Business News Highlights

Energy Ministry denies claims that cost of power is on the rise

The Energy ministry has disputed official data indicating that electricity prices have risen under President Uhuru Kenyatta’s administration.

Data from the Kenya National Bureau of Statistics (KNBS) indicates that middle class homes are paying more for power under the Kenyatta administration compared to the previous Kibaki regime — which had been blamed for making Kenya uncompetitive through costly electricity.

But Joseph Njoroge, the Energy and Petroleum principal secretary, has termed the KNBS data false, insisting that power prices have dropped.

“The arguments therefore being floated around that the government’s pledge for cheap power has not been fulfilled and that households are paying more for electricity today compared to 2012 is not true,” said Dr Njoroge in a statement.

KNBS data shows households consuming 200 kilowatt hour (kWh) paid Sh3,497 last month compared to Sh3,094 in December 2012, five months before President Kenyatta assumed power.

Burger King says cut-back on antibiotics use will not affect Kenya

American fast food chain Burger King has said a pledge it made to cut down on usage of antibiotics in chicken in the US and Canada does not apply to the Kenyan market.

Restaurants Brands International, which owns Burger King, has committed to use chicken that are reared without antibiotics, but only for stores located in the two countries. The company will make the move in the US stores this year followed by Canada in 2018.

Heavy usage of antibiotics is blamed for increased cases of drug resistance in humans.

Burger King opened its first outlet at The Hub mall in Karen in November last year and is set to open more stores countrywide later in the year.

The new fast food restaurant is being operated through a franchise agreement with NAS Airport Services Limited, a subsidiary of French-based careering firm Servair.

Meridian Hotel owners barred from travel over Sh400 million debt

The owners of Meridian Court Hotel have been barred from travelling out of the country for failing to pay a Sh400 million debt owed to a catering company.

High Court deputy registrar Elizabeth Tanui issued the orders after finding that Meridian Court Hotel directors Sadrudin and Akbar Kurji have since 2007 failed to make a single payment to Saz Caterers Limited despite having the means to settle the debt.

Saz Caterers was in 2007 awarded Sh2.2 million by an arbitrator for services provided to the two Meridian Court Hotel directors, with 27 per cent interest. The interest has seen the award balloon to over Sh400 million.

Ms Tanui has ordered Sadrudin and Akbar to make a Sh40 million down payment to Saz Caterers and given them until January 25 to negotiate a disbursement plan for the Sh360 million balance.

She also confiscated passports of the two directors and ordered them to appear in court on January 25 to confirm whether they have complied with the court’s orders.

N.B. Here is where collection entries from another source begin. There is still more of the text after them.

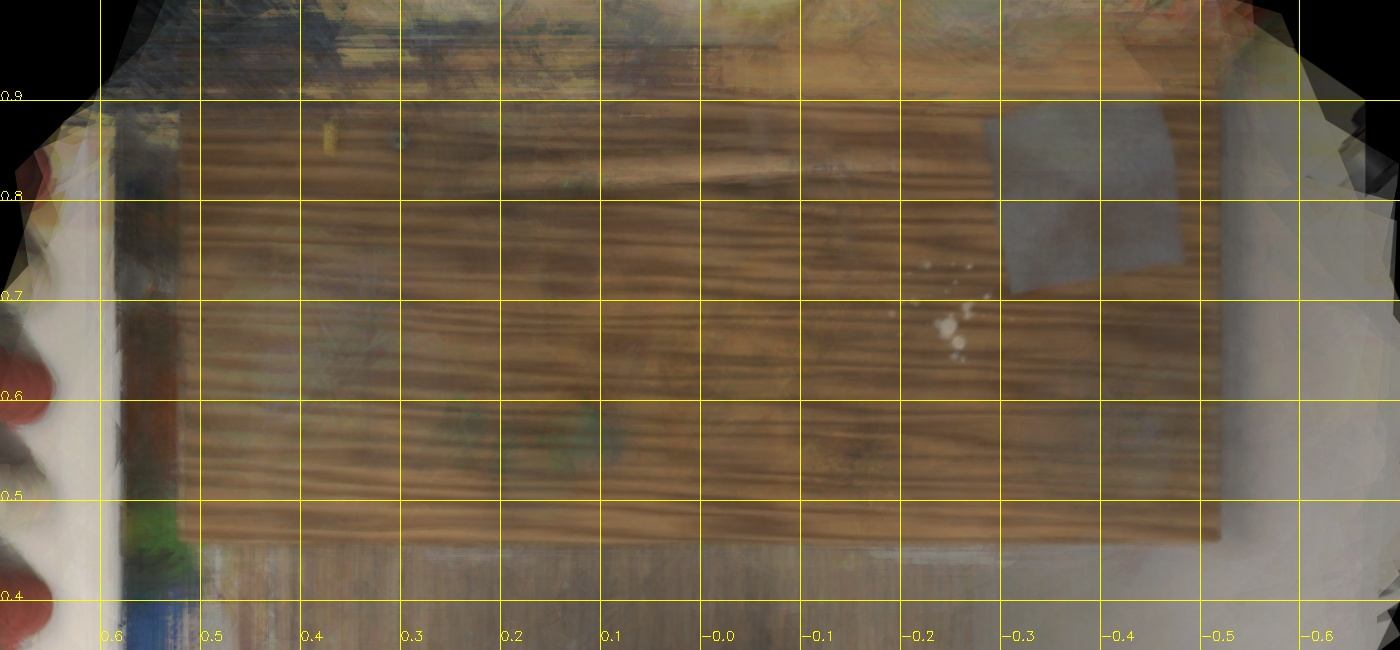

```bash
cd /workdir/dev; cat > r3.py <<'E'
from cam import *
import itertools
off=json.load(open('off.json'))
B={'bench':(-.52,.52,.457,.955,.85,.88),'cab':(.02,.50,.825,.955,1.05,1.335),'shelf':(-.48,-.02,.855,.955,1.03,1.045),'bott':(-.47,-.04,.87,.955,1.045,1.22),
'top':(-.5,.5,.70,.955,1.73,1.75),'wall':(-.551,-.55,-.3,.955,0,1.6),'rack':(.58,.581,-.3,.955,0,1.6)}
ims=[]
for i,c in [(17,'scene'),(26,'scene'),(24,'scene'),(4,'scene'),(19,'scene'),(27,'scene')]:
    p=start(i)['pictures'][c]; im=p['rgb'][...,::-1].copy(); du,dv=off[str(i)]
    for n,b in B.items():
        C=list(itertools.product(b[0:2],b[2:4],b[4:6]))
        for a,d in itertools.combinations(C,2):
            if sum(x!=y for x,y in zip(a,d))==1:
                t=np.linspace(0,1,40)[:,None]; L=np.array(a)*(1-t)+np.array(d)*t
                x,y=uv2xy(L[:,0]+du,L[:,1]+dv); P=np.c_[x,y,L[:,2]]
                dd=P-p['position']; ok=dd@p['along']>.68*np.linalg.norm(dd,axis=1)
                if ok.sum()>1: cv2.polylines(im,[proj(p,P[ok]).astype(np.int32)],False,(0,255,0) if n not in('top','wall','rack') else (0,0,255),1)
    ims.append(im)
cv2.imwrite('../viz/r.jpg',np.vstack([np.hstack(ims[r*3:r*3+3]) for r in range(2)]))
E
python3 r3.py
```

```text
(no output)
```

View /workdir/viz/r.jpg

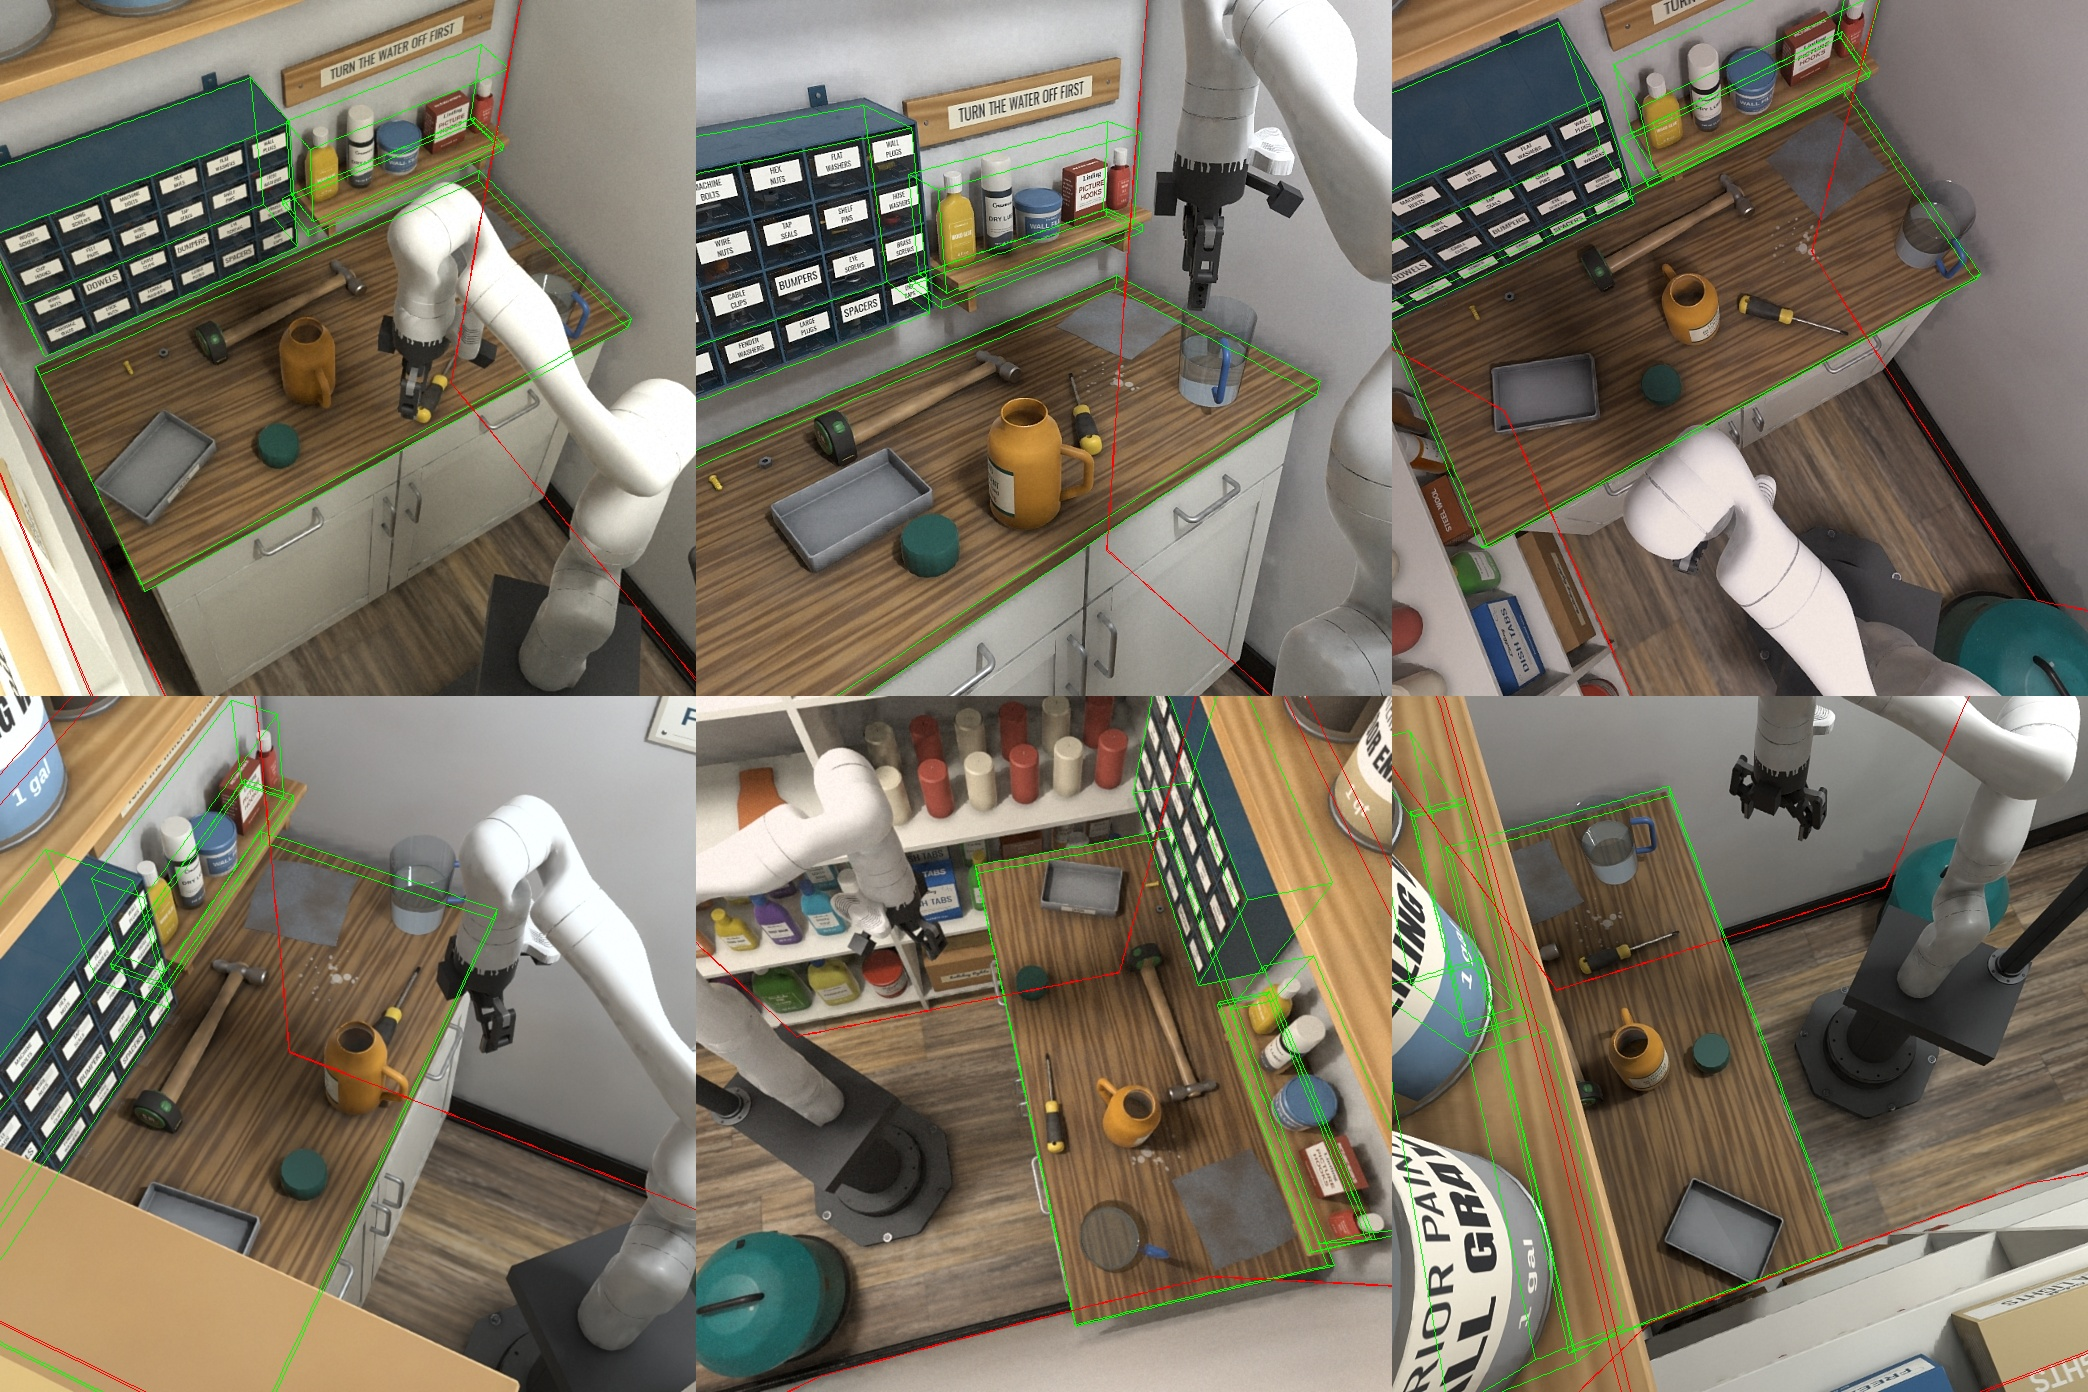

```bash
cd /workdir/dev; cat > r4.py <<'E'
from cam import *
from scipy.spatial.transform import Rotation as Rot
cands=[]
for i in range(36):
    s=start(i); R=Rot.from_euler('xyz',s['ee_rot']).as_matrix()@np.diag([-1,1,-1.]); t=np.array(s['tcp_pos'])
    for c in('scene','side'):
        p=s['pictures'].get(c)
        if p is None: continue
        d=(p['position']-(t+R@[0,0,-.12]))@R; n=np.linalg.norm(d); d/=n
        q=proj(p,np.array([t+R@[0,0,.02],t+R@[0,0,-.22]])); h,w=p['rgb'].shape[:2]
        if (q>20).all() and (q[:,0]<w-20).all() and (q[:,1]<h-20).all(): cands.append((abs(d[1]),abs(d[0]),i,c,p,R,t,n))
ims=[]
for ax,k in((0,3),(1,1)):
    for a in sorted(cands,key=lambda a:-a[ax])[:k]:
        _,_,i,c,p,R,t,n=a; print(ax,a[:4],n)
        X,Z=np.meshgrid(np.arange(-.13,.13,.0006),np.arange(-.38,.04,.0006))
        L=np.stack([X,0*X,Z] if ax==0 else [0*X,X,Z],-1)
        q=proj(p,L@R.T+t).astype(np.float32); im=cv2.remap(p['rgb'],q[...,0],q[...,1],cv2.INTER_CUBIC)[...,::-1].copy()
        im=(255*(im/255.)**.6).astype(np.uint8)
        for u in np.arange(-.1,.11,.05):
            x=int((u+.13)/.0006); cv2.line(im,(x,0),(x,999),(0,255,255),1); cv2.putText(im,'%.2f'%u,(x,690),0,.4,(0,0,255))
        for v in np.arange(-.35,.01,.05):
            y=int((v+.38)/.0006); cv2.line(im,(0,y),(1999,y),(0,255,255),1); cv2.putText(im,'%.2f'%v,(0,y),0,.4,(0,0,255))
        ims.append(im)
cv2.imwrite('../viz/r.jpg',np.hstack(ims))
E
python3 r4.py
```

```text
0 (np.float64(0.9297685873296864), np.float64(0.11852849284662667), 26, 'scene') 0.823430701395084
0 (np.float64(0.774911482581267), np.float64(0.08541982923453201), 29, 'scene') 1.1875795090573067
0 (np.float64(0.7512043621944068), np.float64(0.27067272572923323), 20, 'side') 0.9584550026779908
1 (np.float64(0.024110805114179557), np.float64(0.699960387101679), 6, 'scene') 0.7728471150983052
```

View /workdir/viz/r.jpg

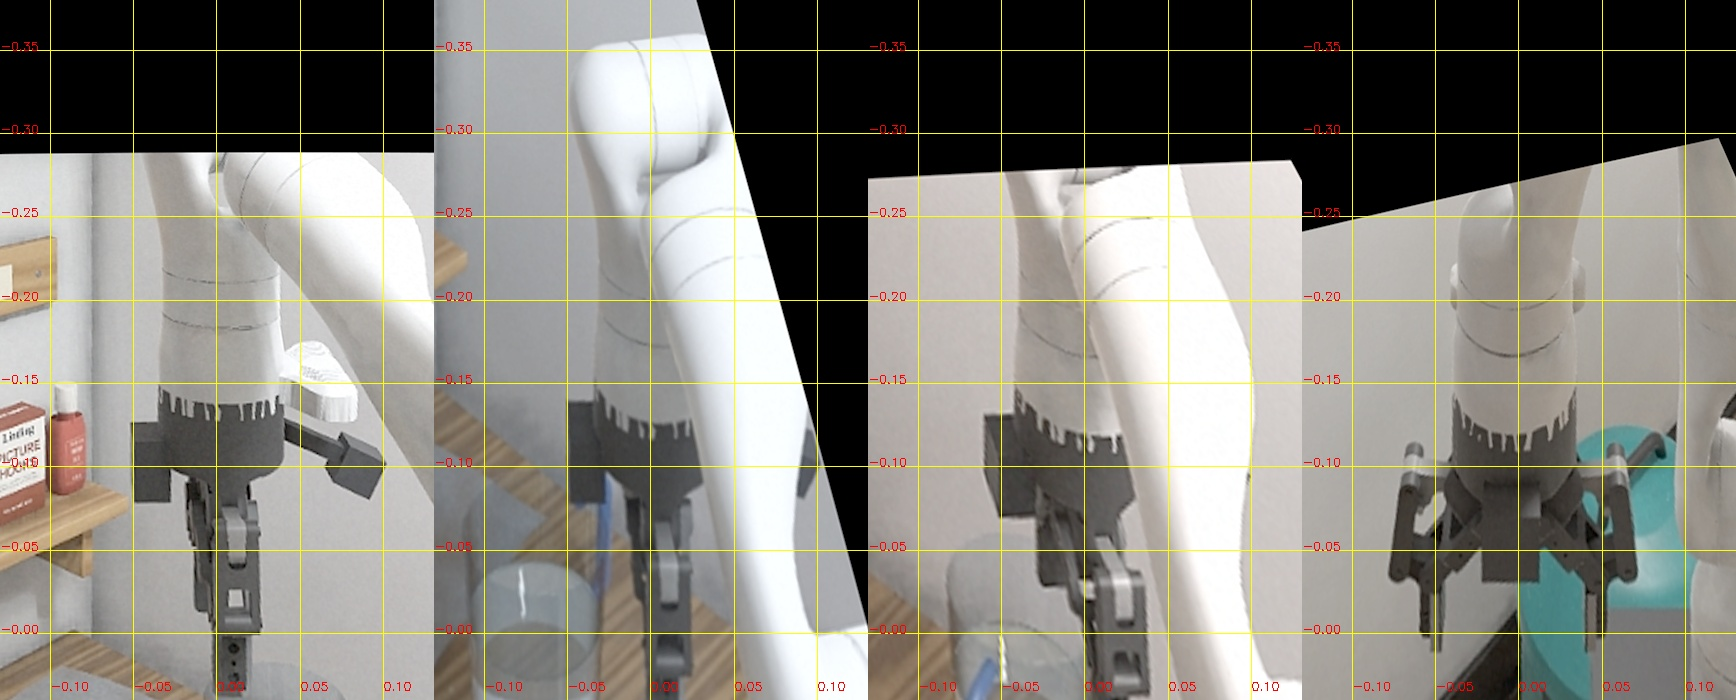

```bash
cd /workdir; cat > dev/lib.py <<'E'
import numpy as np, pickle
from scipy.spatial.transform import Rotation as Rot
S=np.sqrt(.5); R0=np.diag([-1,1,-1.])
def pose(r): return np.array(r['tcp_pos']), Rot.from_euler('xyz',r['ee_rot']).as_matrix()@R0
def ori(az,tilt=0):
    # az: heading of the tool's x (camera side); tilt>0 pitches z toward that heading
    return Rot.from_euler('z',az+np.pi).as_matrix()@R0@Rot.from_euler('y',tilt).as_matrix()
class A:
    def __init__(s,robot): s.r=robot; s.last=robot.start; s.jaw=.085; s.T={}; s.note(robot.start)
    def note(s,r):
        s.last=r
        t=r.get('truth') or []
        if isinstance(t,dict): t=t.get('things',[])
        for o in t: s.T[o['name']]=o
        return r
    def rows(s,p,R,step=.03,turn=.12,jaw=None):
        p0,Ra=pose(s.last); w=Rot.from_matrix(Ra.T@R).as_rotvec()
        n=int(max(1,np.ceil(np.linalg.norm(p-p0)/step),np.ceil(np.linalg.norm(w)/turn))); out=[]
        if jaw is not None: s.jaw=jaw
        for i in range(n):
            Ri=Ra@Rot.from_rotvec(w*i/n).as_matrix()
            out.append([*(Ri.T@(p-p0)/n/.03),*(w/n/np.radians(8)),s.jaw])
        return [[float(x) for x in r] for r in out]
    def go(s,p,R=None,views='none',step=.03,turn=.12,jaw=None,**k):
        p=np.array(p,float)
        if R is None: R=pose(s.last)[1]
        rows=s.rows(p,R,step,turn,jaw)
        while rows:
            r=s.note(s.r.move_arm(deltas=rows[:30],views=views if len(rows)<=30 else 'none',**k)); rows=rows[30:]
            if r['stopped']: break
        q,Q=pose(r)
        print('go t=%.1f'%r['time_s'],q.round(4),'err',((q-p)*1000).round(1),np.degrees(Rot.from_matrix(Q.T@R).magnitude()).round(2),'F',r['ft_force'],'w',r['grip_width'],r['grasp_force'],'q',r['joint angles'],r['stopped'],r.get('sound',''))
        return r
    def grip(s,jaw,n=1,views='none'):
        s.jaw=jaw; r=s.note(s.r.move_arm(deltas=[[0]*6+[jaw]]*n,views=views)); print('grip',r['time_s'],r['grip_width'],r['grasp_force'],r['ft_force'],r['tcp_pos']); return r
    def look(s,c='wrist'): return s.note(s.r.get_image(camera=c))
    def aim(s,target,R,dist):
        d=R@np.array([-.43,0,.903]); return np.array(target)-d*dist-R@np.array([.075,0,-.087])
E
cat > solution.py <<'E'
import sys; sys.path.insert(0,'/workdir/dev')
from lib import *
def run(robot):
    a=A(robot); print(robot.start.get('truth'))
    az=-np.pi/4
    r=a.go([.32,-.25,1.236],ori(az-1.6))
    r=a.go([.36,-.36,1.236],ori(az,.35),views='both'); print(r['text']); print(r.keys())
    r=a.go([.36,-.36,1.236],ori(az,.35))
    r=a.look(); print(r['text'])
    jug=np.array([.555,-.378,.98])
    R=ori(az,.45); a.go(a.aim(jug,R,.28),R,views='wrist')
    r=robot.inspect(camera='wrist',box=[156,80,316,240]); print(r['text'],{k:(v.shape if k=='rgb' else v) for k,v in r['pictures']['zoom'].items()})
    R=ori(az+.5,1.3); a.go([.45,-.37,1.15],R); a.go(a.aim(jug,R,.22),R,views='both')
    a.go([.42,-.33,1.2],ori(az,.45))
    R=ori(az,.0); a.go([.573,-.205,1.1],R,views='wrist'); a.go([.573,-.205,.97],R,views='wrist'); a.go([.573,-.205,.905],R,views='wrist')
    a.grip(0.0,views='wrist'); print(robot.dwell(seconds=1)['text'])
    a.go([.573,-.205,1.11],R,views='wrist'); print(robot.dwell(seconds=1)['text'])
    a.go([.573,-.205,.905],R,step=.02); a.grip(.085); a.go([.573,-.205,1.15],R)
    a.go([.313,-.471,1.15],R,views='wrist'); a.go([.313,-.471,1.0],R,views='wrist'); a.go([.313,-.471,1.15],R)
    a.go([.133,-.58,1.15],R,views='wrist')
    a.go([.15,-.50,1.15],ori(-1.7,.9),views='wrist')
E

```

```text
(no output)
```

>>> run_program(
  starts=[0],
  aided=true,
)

Coffee farmers start receiving advance payments

Nyeri coffee farmers have begun receiving advance payments for deliveries to cooperatives last season.

Already three cooperative societies in the county have paid farmers more than Sh65 million at between Sh20 and Sh10 per kilogramme delivered.

Cooperatives which have paid farmers include Othaya, Barichu and Gikanda. Officials at the co-operatives blamed decreased production on climate change.

Othaya Coffee Cooperative Society paid out Sh32 million for about 1.5 million kilogrammes of coffee delivered between June and December last year.

“Right now the coffee is still in the wet mills and is being processed as farmers continue with picking,” said Mr James Gathua, the chairman.

Farmers in Othaya received the highest pay of Sh20 per kilogramme.